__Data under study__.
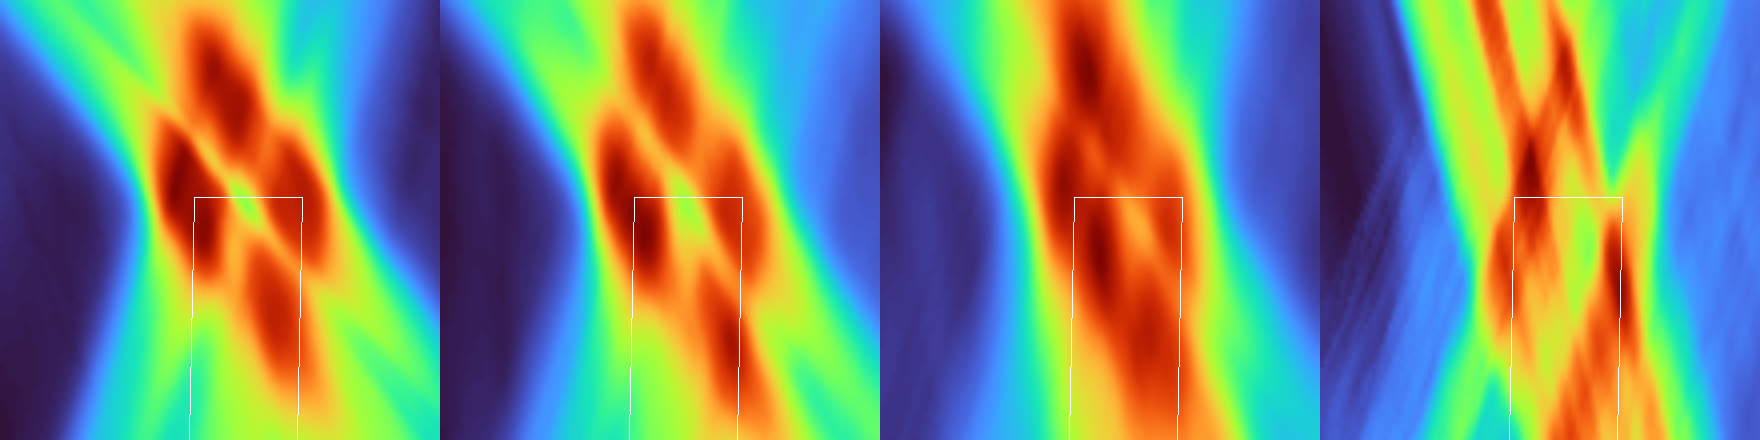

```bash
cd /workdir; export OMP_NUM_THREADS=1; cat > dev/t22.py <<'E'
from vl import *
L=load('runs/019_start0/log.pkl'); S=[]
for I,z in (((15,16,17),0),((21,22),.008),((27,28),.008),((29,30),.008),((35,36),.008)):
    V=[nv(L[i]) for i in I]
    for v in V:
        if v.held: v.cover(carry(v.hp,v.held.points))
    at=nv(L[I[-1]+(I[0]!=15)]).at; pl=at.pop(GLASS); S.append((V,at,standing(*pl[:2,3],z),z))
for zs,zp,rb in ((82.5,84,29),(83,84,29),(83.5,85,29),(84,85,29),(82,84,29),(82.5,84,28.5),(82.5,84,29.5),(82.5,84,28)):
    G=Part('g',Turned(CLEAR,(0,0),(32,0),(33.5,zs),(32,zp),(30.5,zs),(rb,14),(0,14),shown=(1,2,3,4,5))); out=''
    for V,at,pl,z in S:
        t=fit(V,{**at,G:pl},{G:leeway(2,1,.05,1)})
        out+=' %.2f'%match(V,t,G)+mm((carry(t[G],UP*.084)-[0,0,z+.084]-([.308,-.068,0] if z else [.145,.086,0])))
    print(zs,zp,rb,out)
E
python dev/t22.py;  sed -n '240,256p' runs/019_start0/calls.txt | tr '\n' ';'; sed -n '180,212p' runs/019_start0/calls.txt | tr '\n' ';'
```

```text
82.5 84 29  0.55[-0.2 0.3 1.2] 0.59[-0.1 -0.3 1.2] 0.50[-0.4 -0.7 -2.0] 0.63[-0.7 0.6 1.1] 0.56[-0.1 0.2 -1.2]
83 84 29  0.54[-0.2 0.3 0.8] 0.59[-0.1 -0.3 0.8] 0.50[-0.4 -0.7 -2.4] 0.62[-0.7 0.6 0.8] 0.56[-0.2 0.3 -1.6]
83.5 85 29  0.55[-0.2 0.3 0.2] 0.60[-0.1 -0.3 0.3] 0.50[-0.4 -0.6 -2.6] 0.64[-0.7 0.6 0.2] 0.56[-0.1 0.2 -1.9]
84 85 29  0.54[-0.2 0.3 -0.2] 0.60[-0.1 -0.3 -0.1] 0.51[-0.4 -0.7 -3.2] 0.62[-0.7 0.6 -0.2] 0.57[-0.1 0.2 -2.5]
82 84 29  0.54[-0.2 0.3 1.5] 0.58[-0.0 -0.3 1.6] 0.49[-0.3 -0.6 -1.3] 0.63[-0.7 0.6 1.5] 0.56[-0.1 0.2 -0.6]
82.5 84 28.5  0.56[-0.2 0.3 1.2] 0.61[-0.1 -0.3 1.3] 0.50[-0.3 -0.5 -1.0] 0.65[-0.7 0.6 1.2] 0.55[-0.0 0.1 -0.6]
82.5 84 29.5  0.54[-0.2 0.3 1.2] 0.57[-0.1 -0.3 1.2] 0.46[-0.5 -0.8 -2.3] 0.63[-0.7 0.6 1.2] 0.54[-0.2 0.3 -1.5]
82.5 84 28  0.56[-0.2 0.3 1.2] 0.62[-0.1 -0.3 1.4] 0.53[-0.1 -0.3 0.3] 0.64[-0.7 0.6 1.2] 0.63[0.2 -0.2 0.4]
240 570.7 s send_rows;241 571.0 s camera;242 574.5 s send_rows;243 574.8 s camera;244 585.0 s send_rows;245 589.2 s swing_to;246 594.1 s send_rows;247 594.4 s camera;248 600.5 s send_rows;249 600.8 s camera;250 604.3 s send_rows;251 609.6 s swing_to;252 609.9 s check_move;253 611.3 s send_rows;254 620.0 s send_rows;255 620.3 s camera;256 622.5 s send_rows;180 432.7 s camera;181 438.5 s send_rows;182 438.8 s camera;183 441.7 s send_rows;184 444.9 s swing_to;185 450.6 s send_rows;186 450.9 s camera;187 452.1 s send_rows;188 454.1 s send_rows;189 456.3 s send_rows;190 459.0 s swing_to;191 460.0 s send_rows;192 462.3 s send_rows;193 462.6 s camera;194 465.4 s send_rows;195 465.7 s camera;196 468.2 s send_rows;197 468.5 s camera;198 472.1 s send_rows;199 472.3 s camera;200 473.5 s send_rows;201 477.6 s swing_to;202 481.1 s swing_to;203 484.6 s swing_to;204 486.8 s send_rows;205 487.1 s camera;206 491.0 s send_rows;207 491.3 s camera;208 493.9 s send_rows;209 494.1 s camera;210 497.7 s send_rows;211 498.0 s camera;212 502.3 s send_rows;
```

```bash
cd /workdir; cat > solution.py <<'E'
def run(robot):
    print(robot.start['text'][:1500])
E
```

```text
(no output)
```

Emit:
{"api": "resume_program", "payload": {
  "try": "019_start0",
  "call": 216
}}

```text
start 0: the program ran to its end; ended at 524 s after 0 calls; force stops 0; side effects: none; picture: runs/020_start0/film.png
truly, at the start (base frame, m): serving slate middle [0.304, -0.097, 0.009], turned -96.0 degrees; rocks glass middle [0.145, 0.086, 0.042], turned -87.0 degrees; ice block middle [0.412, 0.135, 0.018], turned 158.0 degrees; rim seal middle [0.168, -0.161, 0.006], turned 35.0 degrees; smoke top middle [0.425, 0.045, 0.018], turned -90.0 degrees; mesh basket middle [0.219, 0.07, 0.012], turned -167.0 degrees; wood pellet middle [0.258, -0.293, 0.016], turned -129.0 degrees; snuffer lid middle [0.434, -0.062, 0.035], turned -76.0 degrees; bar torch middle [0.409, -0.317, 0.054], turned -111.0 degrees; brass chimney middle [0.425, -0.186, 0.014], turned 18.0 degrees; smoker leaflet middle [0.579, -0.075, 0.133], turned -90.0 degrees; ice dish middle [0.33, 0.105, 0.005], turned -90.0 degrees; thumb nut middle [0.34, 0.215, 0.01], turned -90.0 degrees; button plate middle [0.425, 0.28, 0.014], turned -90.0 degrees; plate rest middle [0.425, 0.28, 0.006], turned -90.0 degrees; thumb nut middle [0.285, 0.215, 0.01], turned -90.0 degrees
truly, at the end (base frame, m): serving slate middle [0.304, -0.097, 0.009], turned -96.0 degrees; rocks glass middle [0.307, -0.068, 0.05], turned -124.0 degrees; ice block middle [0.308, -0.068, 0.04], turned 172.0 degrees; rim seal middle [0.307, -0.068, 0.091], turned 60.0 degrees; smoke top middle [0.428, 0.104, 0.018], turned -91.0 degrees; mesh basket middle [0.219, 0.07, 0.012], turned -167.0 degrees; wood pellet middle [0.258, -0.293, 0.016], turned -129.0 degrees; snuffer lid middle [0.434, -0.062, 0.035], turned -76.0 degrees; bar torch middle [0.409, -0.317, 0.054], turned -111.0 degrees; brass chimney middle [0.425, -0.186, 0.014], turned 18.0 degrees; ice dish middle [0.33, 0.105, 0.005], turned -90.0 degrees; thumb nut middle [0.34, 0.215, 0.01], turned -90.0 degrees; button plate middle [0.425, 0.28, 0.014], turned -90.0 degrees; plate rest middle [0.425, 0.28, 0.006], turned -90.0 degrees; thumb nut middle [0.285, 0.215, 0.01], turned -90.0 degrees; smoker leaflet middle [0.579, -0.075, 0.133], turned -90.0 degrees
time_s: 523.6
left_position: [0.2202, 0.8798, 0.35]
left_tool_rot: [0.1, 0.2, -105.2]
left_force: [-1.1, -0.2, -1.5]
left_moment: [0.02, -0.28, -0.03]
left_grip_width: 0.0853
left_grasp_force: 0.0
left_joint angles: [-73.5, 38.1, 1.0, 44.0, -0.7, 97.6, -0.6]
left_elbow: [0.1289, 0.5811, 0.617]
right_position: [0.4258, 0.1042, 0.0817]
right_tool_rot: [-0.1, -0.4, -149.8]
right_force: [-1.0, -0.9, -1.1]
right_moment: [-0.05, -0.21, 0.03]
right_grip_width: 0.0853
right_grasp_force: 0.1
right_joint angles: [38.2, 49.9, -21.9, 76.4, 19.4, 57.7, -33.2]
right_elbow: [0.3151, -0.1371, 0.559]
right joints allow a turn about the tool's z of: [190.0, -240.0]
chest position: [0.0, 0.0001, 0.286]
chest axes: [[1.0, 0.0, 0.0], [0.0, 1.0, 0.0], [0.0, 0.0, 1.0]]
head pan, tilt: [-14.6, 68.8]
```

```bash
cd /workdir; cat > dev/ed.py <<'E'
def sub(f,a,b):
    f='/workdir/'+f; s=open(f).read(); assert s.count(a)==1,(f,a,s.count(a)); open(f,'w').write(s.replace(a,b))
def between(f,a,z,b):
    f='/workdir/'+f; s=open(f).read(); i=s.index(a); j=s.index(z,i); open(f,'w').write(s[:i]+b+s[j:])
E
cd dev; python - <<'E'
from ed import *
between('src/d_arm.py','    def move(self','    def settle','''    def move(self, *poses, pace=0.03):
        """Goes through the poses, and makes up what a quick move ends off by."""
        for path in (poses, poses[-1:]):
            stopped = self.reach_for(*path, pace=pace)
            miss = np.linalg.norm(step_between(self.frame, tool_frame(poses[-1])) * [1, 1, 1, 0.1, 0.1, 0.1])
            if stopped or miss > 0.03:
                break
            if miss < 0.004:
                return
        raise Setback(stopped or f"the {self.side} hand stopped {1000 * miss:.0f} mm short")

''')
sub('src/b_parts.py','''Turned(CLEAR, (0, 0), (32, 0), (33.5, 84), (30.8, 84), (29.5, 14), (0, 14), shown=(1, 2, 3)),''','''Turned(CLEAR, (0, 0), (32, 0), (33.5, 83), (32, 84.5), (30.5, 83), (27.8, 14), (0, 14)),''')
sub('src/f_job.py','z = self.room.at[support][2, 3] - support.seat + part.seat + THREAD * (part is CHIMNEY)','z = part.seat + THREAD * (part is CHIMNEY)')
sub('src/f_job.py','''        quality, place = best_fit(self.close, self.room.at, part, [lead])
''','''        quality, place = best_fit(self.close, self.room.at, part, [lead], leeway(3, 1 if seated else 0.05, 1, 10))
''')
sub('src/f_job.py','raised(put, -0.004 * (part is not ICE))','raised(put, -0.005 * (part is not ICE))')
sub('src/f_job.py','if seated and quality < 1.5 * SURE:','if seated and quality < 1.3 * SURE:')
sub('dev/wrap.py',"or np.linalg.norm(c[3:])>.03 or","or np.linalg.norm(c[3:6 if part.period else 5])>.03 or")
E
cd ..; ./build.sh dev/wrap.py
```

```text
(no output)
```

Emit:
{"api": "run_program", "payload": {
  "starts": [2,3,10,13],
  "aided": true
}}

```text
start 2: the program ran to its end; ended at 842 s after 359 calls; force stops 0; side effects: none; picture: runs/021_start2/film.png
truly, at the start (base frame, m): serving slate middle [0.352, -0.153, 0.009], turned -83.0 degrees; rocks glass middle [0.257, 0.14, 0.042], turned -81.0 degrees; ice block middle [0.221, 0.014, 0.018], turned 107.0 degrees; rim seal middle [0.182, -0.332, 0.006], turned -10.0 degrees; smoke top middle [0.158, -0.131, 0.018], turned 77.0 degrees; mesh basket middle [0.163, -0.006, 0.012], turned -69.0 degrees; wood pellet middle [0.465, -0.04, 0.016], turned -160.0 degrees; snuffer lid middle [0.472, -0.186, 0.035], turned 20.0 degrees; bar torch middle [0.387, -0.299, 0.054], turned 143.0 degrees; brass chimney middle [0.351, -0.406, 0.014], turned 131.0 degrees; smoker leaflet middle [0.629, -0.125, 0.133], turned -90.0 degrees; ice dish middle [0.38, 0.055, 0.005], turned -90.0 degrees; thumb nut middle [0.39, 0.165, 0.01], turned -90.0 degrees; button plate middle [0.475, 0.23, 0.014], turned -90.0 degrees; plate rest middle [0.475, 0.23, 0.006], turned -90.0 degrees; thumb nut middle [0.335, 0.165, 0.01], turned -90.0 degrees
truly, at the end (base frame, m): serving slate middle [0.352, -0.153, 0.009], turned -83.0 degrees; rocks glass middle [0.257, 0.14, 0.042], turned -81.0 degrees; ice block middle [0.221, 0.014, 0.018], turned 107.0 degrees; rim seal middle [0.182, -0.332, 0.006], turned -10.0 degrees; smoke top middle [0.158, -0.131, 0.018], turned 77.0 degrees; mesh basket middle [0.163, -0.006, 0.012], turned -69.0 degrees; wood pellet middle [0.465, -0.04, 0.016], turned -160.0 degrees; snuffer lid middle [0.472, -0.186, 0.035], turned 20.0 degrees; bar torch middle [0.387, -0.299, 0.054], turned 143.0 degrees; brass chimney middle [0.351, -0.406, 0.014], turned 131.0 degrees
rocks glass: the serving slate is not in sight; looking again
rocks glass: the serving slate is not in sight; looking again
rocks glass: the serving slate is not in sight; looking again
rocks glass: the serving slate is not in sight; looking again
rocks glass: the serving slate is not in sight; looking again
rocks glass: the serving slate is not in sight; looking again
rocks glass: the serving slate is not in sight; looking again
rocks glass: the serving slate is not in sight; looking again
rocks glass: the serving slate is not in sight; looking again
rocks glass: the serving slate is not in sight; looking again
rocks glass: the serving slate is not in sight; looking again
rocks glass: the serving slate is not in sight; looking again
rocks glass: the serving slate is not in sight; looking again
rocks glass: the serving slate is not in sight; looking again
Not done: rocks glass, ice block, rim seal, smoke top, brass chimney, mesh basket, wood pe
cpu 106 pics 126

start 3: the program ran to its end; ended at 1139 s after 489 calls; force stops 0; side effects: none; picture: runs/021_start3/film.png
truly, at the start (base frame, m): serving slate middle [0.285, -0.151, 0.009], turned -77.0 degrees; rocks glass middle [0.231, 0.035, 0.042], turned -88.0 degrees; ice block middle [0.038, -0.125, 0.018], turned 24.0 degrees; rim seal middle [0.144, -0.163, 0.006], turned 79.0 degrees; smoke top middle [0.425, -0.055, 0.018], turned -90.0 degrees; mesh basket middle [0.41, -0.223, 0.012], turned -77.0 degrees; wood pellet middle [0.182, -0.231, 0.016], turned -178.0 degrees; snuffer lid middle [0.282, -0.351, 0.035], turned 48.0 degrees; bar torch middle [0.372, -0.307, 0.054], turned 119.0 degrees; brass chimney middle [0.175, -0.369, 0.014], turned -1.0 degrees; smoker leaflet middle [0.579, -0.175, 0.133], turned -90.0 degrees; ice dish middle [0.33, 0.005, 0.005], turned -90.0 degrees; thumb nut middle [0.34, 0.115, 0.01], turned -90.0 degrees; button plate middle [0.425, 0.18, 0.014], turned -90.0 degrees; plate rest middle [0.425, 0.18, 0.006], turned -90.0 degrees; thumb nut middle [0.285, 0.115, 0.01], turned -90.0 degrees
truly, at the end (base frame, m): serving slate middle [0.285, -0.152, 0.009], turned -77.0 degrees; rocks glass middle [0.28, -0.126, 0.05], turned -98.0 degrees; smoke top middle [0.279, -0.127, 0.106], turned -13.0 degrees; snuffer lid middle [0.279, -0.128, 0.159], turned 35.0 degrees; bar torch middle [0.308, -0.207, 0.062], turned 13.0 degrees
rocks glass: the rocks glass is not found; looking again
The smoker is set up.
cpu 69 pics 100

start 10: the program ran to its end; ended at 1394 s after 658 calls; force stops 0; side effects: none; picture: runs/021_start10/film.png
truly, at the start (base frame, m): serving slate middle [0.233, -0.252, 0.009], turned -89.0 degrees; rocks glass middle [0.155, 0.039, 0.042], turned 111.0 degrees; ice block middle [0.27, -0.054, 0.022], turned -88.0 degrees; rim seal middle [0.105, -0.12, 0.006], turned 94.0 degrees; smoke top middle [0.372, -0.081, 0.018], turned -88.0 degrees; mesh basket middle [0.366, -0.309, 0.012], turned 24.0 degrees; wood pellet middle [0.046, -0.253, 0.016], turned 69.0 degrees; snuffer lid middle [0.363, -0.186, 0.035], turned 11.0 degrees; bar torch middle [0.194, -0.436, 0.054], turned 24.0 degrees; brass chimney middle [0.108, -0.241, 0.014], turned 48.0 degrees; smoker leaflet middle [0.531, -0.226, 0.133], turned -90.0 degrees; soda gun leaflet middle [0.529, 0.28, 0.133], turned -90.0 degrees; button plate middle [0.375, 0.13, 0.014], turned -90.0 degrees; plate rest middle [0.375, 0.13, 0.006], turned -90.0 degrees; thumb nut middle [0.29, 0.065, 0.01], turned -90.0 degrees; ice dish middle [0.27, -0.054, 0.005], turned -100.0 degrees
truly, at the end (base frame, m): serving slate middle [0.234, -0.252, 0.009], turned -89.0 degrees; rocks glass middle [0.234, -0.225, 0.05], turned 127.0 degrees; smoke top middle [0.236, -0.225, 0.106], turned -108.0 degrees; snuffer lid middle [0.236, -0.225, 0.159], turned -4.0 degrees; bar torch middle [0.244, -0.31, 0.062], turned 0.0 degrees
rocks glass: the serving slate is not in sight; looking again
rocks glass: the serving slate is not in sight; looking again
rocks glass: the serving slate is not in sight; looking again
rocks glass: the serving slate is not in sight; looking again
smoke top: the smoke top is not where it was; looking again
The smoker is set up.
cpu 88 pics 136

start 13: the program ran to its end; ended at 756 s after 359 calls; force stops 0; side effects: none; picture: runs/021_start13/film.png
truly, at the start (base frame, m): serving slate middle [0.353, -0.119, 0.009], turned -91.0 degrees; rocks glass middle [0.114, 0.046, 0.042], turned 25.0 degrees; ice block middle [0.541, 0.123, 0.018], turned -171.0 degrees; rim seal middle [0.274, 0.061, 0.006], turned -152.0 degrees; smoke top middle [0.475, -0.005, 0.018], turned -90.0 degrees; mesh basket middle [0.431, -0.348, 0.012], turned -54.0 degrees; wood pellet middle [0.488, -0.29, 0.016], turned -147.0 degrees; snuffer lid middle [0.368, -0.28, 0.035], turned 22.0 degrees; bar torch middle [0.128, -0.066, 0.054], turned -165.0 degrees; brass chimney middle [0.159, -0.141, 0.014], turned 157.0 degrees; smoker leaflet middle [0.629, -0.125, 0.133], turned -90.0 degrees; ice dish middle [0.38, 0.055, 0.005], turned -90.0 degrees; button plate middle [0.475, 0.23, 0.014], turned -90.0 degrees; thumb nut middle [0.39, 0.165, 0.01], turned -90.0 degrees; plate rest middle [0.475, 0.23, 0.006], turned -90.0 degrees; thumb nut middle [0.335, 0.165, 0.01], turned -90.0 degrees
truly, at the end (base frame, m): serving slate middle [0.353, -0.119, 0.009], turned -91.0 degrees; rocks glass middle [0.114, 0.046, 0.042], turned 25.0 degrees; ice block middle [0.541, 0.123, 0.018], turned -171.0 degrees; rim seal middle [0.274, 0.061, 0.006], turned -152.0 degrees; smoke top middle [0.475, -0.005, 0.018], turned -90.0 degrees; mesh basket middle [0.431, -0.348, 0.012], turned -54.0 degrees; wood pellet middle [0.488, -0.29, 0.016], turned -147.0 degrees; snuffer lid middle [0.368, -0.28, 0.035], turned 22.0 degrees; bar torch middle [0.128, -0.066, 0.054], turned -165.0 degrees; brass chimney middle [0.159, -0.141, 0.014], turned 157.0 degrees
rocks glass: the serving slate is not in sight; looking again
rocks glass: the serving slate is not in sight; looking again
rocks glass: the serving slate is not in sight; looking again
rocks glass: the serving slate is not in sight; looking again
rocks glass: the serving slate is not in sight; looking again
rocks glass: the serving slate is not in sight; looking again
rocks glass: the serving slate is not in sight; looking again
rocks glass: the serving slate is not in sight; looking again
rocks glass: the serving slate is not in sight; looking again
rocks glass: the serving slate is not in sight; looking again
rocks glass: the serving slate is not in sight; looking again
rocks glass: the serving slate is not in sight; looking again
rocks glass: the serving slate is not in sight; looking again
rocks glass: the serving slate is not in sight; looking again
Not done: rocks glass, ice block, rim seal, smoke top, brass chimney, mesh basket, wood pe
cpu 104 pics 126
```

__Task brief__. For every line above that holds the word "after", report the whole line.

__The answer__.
start 0: the program ran to its end; ended at 524 s after 0 calls; force stops 0; side effects: none; picture: runs/020_start0/film.png
start 2: the program ran to its end; ended at 842 s after 359 calls; force stops 0; side effects: none; picture: runs/021_start2/film.png
start 3: the program ran to its end; ended at 1139 s after 489 calls; force stops 0; side effects: none; picture: runs/021_start3/film.png
start 10: the program ran to its end; ended at 1394 s after 658 calls; force stops 0; side effects: none; picture: runs/021_start10/film.png
start 13: the program ran to its end; ended at 756 s after 359 calls; force stops 0; side effects: none; picture: runs/021_start13/film.png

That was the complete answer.